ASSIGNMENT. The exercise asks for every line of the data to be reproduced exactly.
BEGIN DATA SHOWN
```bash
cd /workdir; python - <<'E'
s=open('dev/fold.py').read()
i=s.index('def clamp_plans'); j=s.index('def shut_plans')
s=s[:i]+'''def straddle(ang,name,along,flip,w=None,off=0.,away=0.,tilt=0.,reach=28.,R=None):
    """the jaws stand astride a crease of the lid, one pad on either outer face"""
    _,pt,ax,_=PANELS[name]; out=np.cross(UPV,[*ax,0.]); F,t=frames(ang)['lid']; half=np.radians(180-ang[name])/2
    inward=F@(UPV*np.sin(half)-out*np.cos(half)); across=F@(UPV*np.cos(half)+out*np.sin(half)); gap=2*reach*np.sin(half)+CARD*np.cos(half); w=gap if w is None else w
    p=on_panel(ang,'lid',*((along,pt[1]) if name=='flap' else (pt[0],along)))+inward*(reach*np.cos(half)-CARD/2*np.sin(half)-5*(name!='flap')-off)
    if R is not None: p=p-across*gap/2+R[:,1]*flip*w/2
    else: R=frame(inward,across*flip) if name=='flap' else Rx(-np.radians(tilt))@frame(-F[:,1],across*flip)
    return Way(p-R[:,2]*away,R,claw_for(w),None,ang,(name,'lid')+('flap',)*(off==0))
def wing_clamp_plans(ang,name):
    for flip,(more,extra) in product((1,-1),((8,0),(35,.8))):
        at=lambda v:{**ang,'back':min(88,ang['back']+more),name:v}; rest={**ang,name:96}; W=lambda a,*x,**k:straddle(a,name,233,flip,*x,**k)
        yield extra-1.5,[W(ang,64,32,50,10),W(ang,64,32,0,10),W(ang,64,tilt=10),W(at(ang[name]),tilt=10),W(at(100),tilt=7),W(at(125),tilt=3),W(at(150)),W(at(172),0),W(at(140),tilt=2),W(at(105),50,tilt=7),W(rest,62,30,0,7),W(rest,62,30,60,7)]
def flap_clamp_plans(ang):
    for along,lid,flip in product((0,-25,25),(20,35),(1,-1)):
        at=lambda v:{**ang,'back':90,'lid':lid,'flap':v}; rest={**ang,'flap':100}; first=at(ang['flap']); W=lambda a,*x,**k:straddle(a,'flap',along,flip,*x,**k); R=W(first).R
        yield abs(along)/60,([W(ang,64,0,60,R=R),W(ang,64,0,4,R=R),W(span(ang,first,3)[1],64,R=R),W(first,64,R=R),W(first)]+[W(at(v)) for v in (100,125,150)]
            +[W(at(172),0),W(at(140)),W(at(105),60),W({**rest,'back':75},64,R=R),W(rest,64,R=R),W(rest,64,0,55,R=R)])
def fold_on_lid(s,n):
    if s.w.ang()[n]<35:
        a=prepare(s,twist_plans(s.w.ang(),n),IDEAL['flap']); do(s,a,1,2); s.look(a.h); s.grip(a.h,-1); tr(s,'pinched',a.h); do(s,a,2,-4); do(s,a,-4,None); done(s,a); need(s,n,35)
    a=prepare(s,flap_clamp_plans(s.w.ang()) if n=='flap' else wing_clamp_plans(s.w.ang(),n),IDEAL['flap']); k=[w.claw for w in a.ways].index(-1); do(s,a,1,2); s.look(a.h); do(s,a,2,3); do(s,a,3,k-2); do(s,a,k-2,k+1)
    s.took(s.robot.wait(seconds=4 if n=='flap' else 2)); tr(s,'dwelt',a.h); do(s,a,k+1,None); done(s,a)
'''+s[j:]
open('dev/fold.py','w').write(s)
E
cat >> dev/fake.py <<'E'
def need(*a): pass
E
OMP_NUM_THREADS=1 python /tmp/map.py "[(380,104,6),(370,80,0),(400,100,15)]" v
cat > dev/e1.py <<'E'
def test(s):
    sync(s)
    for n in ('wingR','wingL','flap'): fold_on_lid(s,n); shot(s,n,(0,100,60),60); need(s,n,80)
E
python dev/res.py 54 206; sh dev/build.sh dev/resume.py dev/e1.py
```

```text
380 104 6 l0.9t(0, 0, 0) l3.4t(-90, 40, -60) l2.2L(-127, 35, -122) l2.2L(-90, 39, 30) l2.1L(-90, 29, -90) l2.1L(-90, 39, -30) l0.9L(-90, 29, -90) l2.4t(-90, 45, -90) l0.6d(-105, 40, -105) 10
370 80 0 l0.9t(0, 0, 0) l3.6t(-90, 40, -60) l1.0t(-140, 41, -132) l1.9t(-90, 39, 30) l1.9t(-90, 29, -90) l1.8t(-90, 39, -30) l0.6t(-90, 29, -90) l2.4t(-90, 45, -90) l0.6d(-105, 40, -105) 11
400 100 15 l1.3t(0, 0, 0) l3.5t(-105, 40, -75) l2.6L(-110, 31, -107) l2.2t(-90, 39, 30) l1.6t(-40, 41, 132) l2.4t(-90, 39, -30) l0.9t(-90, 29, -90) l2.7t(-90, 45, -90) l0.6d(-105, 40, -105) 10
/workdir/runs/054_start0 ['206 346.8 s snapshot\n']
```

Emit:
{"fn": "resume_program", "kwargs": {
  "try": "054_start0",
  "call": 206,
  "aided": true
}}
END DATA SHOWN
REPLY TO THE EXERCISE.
```bash
cd /workdir; python - <<'E'
s=open('dev/fold.py').read()
i=s.index('def clamp_plans'); j=s.index('def shut_plans')
s=s[:i]+'''def straddle(ang,name,along,flip,w=None,off=0.,away=0.,tilt=0.,reach=28.,R=None):
    """the jaws stand astride a crease of the lid, one pad on either outer face"""
    _,pt,ax,_=PANELS[name]; out=np.cross(UPV,[*ax,0.]); F,t=frames(ang)['lid']; half=np.radians(180-ang[name])/2
    inward=F@(UPV*np.sin(half)-out*np.cos(half)); across=F@(UPV*np.cos(half)+out*np.sin(half)); gap=2*reach*np.sin(half)+CARD*np.cos(half); w=gap if w is None else w
    p=on_panel(ang,'lid',*((along,pt[1]) if name=='flap' else (pt[0],along)))+inward*(reach*np.cos(half)-CARD/2*np.sin(half)-5*(name!='flap')-off)
    if R is not None: p=p-across*gap/2+R[:,1]*flip*w/2
    else: R=frame(inward,across*flip) if name=='flap' else Rx(-np.radians(tilt))@frame(-F[:,1],across*flip)
    return Way(p-R[:,2]*away,R,claw_for(w),None,ang,(name,'lid')+('flap',)*(off==0))
def wing_clamp_plans(ang,name):
    for flip,(more,extra) in product((1,-1),((8,0),(35,.8))):
        at=lambda v:{**ang,'back':min(88,ang['back']+more),name:v}; rest={**ang,name:96}; W=lambda a,*x,**k:straddle(a,name,233,flip,*x,**k)
        yield extra-1.5,[W(ang,64,32,50,10),W(ang,64,32,0,10),W(ang,64,tilt=10),W(at(ang[name]),tilt=10),W(at(100),tilt=7),W(at(125),tilt=3),W(at(150)),W(at(172),0),W(at(140),tilt=2),W(at(105),50,tilt=7),W(rest,62,30,0,7),W(rest,62,30,60,7)]
def flap_clamp_plans(ang):
    for along,lid,flip in product((0,-25,25),(20,35),(1,-1)):
        at=lambda v:{**ang,'back':90,'lid':lid,'flap':v}; rest={**ang,'flap':100}; first=at(ang['flap']); W=lambda a,*x,**k:straddle(a,'flap',along,flip,*x,**k); R=W(first).R
        yield abs(along)/60,([W(ang,64,0,60,R=R),W(ang,64,0,4,R=R),W(span(ang,first,3)[1],64,R=R),W(first,64,R=R),W(first)]+[W(at(v)) for v in (100,125,150)]
            +[W(at(172),0),W(at(140)),W(at(105),60),W({**rest,'back':75},64,R=R),W(rest,64,R=R),W(rest,64,0,55,R=R)])
def fold_on_lid(s,n):
    if s.w.ang()[n]<35:
        a=prepare(s,twist_plans(s.w.ang(),n),IDEAL['flap']); do(s,a,1,2); s.look(a.h); s.grip(a.h,-1); tr(s,'pinched',a.h); do(s,a,2,-4); do(s,a,-4,None); done(s,a); need(s,n,35)
    a=prepare(s,flap_clamp_plans(s.w.ang()) if n=='flap' else wing_clamp_plans(s.w.ang(),n),IDEAL['flap']); k=[w.claw for w in a.ways].index(-1); do(s,a,1,2); s.look(a.h); do(s,a,2,3); do(s,a,3,k-2); do(s,a,k-2,k+1)
    s.took(s.robot.wait(seconds=4 if n=='flap' else 2)); tr(s,'dwelt',a.h); do(s,a,k+1,None); done(s,a)
'''+s[j:]
open('dev/fold.py','w').write(s)
E
cat >> dev/fake.py <<'E'
def need(*a): pass
E
OMP_NUM_THREADS=1 python /tmp/map.py "[(380,104,6),(370,80,0),(400,100,15)]" v
cat > dev/e1.py <<'E'
def test(s):
    sync(s)
    for n in ('wingR','wingL','flap'): fold_on_lid(s,n); shot(s,n,(0,100,60),60); need(s,n,80)
E
python dev/res.py 54 206; sh dev/build.sh dev/resume.py dev/e1.py
```

```text
380 104 6 l0.9t(0, 0, 0) l3.4t(-90, 40, -60) l2.2L(-127, 35, -122) l2.2L(-90, 39, 30) l2.1L(-90, 29, -90) l2.1L(-90, 39, -30) l0.9L(-90, 29, -90) l2.4t(-90, 45, -90) l0.6d(-105, 40, -105) 10
370 80 0 l0.9t(0, 0, 0) l3.6t(-90, 40, -60) l1.0t(-140, 41, -132) l1.9t(-90, 39, 30) l1.9t(-90, 29, -90) l1.8t(-90, 39, -30) l0.6t(-90, 29, -90) l2.4t(-90, 45, -90) l0.6d(-105, 40, -105) 11
400 100 15 l1.3t(0, 0, 0) l3.5t(-105, 40, -75) l2.6L(-110, 31, -107) l2.2t(-90, 39, 30) l1.6t(-40, 41, 132) l2.4t(-90, 39, -30) l0.9t(-90, 29, -90) l2.7t(-90, 45, -90) l0.6d(-105, 40, -105) 10
/workdir/runs/054_start0 ['206 346.8 s snapshot\n']
```

Emit:
{"fn": "resume_program", "kwargs": {
  "try": "054_start0",
  "call": 206,
  "aided": true
}}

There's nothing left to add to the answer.